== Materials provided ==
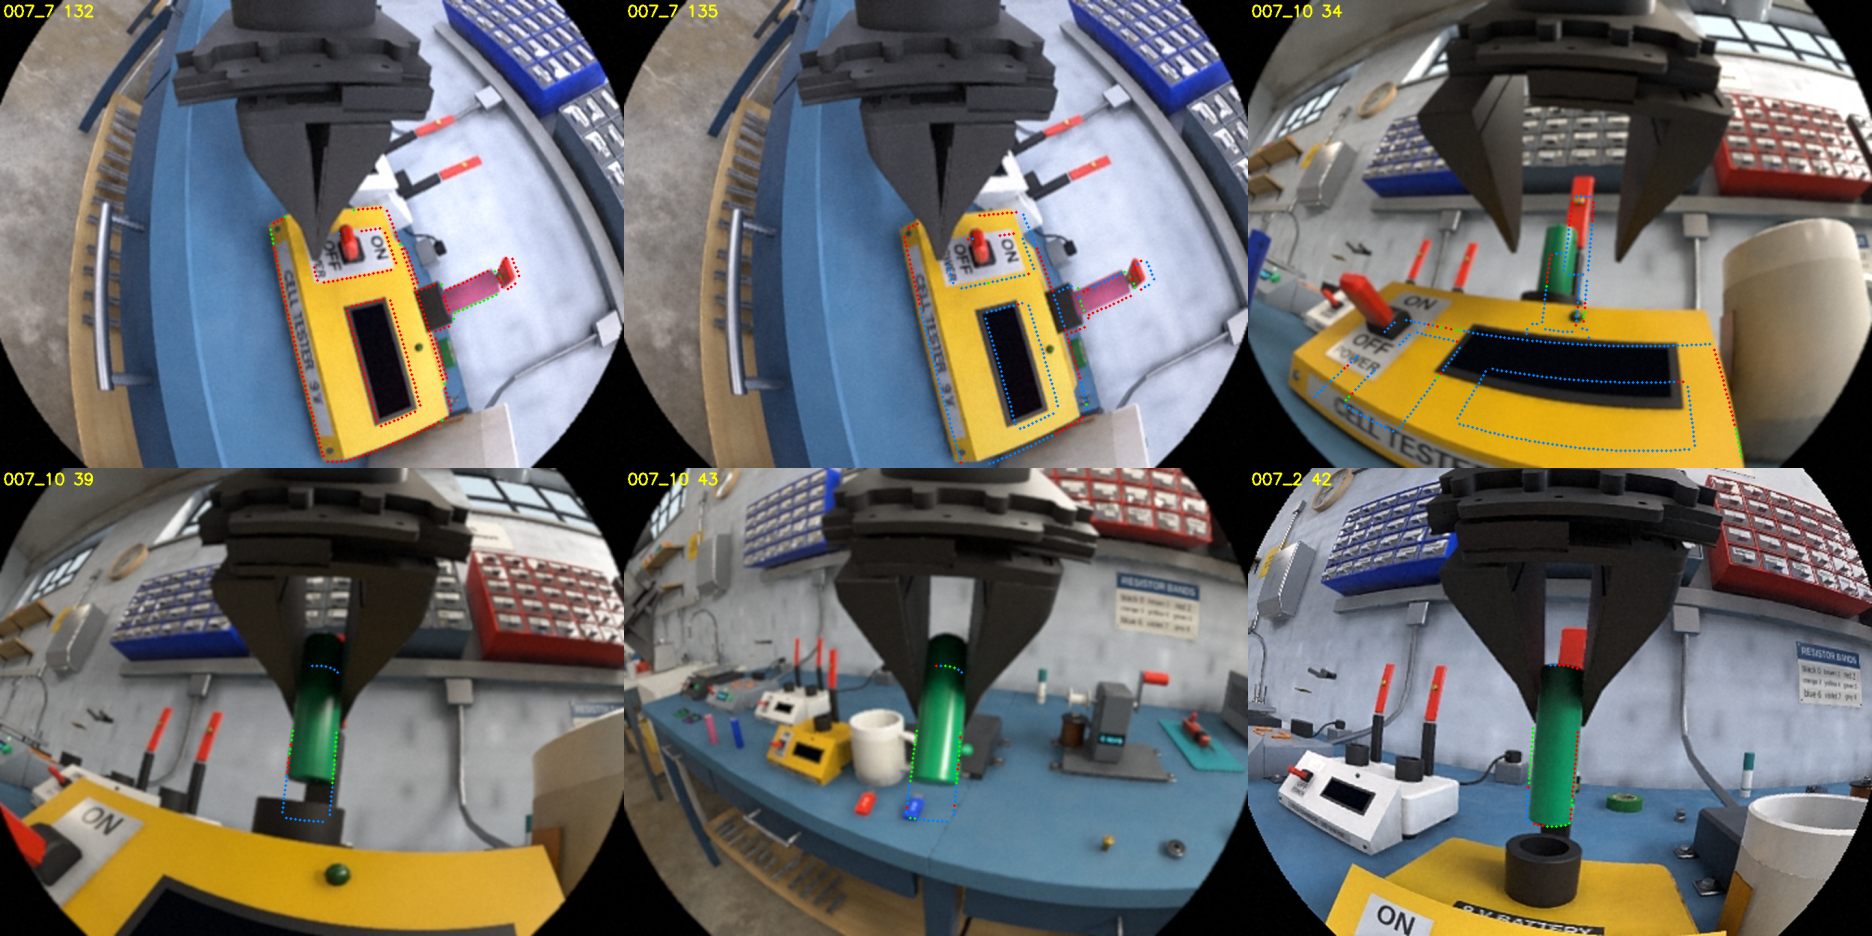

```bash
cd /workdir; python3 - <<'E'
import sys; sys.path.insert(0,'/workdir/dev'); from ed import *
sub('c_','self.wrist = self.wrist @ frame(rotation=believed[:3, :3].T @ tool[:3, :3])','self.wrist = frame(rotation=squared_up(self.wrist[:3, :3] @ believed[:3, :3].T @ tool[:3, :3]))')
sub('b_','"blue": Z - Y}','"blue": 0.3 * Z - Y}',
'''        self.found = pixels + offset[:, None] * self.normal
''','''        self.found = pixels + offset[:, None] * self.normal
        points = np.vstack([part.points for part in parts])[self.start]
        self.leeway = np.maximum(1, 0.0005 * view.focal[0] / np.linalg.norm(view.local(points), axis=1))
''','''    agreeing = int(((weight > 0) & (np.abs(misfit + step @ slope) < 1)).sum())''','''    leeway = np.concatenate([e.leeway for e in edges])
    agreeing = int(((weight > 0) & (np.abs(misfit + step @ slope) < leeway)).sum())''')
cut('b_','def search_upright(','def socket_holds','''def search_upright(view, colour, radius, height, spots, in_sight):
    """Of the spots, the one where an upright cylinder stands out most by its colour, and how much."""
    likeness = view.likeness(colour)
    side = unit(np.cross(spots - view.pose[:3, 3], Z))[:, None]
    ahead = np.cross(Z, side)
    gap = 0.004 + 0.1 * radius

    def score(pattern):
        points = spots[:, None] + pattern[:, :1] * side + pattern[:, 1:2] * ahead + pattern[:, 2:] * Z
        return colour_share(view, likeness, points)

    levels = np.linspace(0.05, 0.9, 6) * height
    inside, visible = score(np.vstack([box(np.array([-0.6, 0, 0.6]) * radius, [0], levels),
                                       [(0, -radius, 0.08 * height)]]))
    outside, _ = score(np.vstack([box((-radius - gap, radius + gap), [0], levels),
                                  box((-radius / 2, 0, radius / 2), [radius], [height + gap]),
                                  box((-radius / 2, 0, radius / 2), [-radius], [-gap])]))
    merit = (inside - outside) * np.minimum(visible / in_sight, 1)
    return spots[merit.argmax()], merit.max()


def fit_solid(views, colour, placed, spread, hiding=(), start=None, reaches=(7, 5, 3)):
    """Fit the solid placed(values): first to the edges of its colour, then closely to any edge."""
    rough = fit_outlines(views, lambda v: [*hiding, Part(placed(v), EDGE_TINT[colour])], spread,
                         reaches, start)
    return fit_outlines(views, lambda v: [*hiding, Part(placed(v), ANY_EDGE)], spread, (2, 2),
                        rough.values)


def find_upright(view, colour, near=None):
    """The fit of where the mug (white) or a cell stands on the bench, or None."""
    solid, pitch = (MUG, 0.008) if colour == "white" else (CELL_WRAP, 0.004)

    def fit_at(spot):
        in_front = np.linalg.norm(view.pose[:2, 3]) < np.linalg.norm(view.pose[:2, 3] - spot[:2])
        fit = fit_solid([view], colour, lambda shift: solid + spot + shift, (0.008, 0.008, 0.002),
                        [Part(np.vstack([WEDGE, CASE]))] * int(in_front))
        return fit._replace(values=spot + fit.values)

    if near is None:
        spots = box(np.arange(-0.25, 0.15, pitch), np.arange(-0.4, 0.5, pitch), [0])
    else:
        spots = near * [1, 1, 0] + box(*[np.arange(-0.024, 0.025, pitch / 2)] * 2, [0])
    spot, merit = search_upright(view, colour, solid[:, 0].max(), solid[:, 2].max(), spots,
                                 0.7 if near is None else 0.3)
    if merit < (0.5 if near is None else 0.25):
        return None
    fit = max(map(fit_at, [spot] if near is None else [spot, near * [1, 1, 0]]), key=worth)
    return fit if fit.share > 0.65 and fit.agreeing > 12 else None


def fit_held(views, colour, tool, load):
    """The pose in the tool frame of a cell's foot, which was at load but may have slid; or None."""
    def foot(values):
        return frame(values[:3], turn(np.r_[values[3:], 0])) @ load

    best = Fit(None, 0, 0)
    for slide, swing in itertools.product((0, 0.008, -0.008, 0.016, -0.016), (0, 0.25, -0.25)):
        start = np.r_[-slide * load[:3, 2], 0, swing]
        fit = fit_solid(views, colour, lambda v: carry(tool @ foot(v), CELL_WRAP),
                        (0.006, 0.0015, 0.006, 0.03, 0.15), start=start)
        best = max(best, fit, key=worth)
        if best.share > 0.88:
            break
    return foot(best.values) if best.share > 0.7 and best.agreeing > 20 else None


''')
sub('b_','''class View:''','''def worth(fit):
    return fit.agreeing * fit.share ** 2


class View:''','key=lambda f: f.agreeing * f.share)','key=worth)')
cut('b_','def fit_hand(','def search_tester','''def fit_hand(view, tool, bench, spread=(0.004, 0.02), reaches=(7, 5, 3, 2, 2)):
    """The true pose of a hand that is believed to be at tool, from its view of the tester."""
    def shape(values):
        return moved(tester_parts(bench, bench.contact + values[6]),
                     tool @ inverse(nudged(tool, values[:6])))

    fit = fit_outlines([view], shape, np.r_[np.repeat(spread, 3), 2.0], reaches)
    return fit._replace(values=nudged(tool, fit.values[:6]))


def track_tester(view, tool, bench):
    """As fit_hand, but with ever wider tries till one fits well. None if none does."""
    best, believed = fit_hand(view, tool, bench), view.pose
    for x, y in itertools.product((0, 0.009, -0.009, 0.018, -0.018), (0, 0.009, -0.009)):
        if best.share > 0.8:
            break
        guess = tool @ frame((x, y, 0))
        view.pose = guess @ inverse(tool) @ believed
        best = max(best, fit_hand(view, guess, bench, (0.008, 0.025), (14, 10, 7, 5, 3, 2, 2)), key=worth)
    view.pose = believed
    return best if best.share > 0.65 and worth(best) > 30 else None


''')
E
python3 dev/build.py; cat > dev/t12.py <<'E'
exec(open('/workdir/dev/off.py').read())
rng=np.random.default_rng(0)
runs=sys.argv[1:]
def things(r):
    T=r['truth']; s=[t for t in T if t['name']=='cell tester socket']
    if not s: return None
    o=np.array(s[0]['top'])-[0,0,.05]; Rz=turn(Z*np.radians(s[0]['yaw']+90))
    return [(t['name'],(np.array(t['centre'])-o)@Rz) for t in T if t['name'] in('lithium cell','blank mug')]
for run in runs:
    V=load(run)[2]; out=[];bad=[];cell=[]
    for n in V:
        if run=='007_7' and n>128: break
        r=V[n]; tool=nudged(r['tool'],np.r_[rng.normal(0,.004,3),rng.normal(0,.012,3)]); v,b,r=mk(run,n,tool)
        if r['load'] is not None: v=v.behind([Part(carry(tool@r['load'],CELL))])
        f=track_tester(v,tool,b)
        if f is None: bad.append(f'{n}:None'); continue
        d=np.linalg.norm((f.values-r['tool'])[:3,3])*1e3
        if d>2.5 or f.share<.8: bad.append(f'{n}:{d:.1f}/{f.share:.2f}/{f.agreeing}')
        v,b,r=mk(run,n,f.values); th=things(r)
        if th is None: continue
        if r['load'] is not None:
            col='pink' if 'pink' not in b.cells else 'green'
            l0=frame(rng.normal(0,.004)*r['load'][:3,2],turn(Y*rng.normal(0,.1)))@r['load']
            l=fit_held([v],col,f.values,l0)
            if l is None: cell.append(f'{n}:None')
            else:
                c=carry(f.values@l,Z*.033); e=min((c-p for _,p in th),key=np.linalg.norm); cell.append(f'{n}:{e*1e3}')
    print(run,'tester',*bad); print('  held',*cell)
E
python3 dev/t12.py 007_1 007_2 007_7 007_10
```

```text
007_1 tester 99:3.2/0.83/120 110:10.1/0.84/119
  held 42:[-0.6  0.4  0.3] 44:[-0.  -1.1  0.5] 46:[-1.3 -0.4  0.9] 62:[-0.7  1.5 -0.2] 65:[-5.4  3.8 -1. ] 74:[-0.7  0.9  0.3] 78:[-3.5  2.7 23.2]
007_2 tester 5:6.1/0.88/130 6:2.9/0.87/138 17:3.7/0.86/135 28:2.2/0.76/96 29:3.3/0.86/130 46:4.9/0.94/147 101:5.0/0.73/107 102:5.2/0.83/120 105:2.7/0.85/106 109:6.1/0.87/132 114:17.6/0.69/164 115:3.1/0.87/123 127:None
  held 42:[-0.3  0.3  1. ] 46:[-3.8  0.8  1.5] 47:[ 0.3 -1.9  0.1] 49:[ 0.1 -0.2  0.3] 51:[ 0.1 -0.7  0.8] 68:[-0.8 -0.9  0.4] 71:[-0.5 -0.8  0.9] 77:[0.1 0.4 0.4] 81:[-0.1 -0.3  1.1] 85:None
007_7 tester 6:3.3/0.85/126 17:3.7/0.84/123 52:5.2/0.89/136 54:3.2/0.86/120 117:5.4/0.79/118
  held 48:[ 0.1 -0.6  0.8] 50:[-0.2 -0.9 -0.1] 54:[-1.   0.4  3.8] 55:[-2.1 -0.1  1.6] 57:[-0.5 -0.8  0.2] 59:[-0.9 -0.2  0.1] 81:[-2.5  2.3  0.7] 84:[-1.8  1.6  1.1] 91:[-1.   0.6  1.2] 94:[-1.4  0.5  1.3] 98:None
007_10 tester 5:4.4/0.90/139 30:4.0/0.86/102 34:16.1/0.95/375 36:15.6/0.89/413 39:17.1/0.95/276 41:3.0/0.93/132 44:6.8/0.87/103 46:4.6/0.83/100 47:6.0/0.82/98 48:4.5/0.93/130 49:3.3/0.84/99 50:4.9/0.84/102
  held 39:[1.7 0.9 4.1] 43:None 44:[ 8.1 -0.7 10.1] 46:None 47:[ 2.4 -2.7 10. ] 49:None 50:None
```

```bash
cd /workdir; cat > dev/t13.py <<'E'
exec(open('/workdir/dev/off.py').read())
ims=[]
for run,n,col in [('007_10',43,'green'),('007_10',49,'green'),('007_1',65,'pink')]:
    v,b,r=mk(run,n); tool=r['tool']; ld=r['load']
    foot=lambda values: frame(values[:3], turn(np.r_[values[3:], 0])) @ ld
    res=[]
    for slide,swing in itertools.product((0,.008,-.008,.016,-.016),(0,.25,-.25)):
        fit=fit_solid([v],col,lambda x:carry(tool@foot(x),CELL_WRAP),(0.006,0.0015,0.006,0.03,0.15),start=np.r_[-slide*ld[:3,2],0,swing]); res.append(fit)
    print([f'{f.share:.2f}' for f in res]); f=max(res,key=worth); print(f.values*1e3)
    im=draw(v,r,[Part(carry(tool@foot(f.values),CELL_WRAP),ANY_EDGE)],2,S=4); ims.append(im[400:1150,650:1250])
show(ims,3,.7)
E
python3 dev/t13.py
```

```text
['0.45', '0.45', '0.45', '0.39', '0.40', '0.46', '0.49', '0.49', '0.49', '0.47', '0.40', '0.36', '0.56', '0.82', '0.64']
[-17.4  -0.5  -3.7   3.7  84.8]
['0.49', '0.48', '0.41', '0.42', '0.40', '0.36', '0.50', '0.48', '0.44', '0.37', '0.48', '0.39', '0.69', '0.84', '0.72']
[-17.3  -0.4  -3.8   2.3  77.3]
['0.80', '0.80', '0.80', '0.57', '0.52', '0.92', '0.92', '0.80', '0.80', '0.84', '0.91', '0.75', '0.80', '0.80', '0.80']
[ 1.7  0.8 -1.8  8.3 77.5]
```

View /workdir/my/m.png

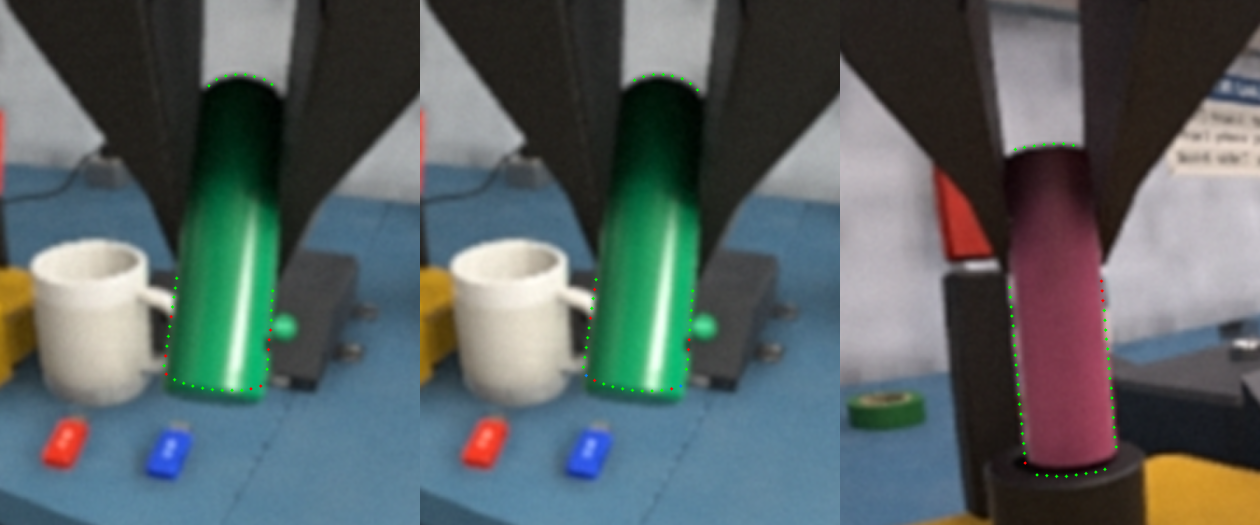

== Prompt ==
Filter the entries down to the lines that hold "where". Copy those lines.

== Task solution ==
    """Of the spots, the one where an upright cylinder stands out most by its colour, and how much."""
    """The fit of where the mug (white) or a cell stands on the bench, or None."""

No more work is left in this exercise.